このところ赤ん坊が自力で寝るようになりました。
まだ昼寝は無理だけど、夜の一回目の入眠はなんとか自力で眠っている。おかげで寝かしつけをしなくてよくなってずいぶん楽になりました。といっても、布団に置けばそのままスヤスヤ寝てくれるというのではなく、シクシク泣きながら眠りにつくので、若干心が痛むけれど。これまで特訓をしてきた成果が出たのかなあと複雑な思いがする。
特訓といってもなにか特別なことをしたわけではなく、ぼくらはぼくらなりに、あれこれあれこれ寝かしつけに四苦八苦してきたのだけど、とうとう何をやっても「寝らん!」と赤ん坊が大変な騒ぎで暴れるようになったので、ぼくらもこれ以上打つ手がなくなって、仕方なく「すまんがひとりでがんばれよ」と遠巻きに見守ったのだ。
ここ一週間ほどそんな調子でやってきたけど、最初は特にひどかった。寝付くまでに優に三十分は泣き続けたし、それを聞く親としても心苦しかったし、ぼくは煩いなあと思うくらいだけど、妻の方がもっとこたえたみたいで、だいぶしんどそうにしていた。妻は特に母性本能がというようなタイプの人間ではないが、授乳もしているし、そういうホルモンの影響かもしれない。
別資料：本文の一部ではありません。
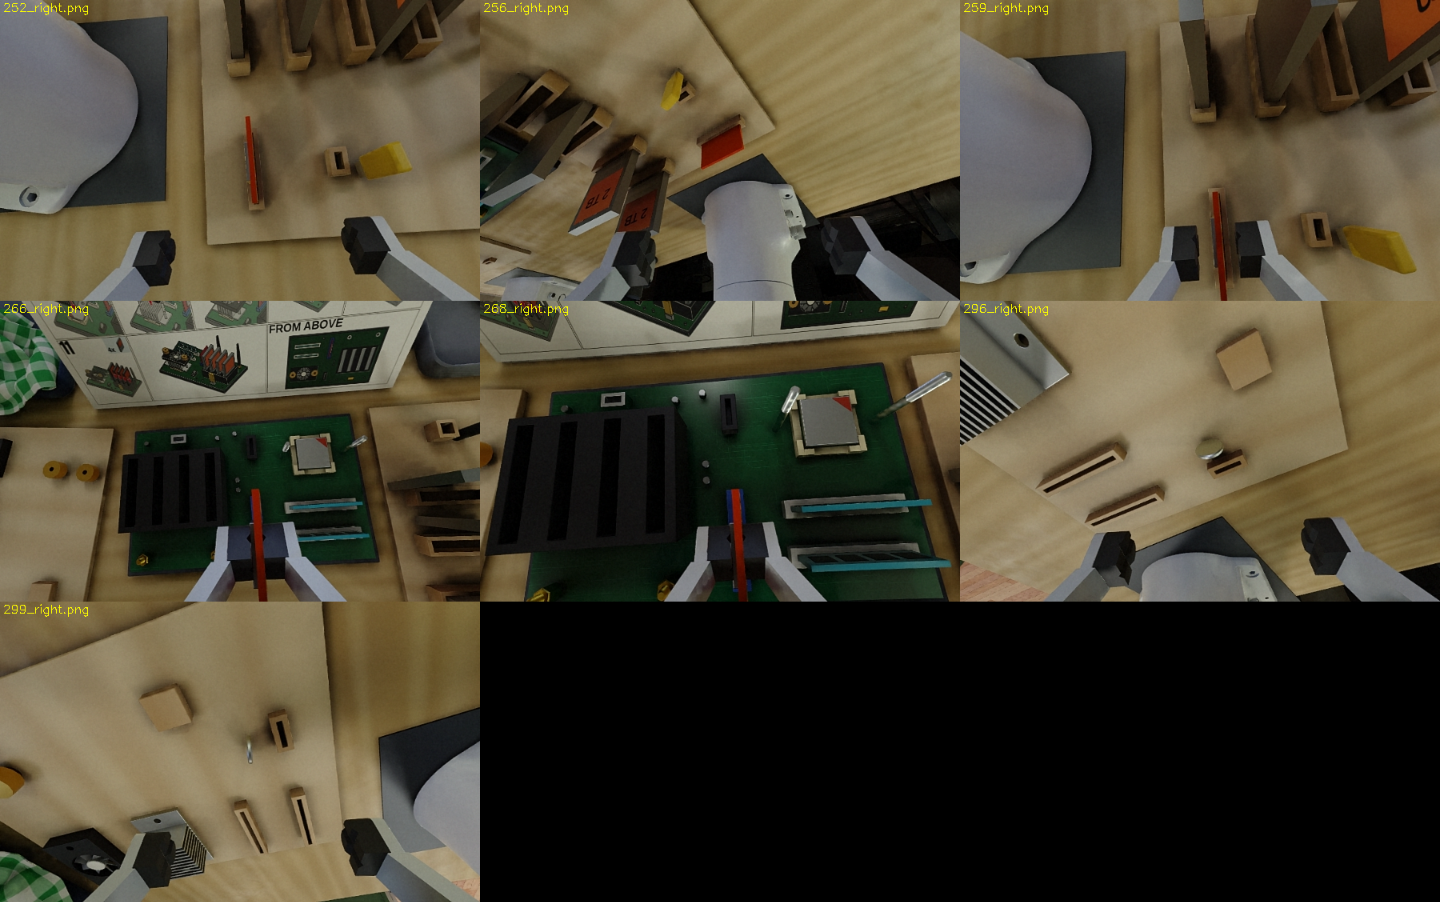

ぼくらもなんとかしてやりたいのはやまやまだったが、抱こうとするとエビぞりになって大暴れするので逆に危なかったし、添い寝(添い乳)でも駄目、スリングでも駄目、背中ぽんぽんでも駄目、何をしても駄目だったので、ぼくらとしても一人でがんばってねと言うしかなかったのだ。
と、そんなこんなでこの一週間やってきたけど、近頃は十分ほど泣いたら静かになって、一人で寝るようになったので、別に親の助けがなくても赤ん坊はちゃんと自分で寝るんだなあとなんだか感慨深い。ぼくらはとかく赤ん坊というと弱い生き物のように思いがちだけど、そんなことはなくて、ちゃんと生きる力をもったひとつの生命体として、ぼくらは見守ってあげればいいのかなと思う。